Эти «большевистские припадки» воронежского периода Надежда Мандельштам рассматривала как следствие реактивного психоза, вызванного его пребыванием на Лубянке, как своего рода гипноз:
«Единственное, что мне казалось остатком болезни, это возникновение у О. М. время от времени желания примириться с действительностью и найти ей оправдание. Это происходило вспышками и сопровождалось нервным состоянием, словно в такие минуты он находился под гипнозом. Тогда он говорил, что хочет быть со всеми и боится остаться вне революции, пропустить по близорукости то грандиозное, что совершается на наших глазах…» [367] Мандельштам Н. Воспоминания. С. 149.

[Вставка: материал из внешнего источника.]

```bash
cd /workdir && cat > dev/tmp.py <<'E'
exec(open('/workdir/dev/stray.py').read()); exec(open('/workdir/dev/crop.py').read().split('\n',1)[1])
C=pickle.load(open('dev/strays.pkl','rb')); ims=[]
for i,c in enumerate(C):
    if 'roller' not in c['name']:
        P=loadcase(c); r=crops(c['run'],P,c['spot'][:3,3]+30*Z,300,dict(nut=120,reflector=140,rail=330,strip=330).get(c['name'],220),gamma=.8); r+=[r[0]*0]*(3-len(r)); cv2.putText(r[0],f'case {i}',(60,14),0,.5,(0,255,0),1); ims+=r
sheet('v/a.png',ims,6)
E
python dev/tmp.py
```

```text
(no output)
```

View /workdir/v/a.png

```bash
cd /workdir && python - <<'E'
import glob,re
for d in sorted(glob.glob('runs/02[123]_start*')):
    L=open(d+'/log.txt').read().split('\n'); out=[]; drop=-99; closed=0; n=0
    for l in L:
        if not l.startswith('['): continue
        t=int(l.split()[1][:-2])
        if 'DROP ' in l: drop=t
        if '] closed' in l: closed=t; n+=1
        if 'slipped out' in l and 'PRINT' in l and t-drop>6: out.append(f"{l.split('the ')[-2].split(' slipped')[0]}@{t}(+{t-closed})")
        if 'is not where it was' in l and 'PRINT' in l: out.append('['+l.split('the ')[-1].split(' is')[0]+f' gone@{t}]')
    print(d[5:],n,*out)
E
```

Трагическая раздвоенность Мандельштама периода ссылки проявилась, с одной стороны, в его желании примириться с эпохой, с другой, — в горестном понимании того, что он никогда не примет ни всей ее лжи, ни ее верховного распорядителя. Раздвоенное сознание поэта было уже в 1923 году темой его «Грифельной оды»:
Кто я? Не каменщик прямой,
Не кровельщик, не корабельщик, —
Двурушник я, с двойной душой,
Я ночи друг, я дня застрельщик (II, 47).
В сталинское время было невероятно трудно в одиночку противостоять всеобщей чистке мозгов, мучаясь вопросом: А что если я не прав, а правы все остальные? Но пусть даже Мандельштам был ослеплен и одурманен окружавшим его культом Сталина и пытался проникнуть в сущность лже-благодетеля человечества, его поэзия, оставаясь голосом правды, все равно свидетельствовала о другом. Подчас Мандельштам-человек хотел раствориться в своей эпохе и выжить; но Мандельштам-поэт еще в 1934 году (в разговоре с Анной Ахматовой) нашел решающие слова — «Я к смерти готов» — и доверился будущему своих стихов.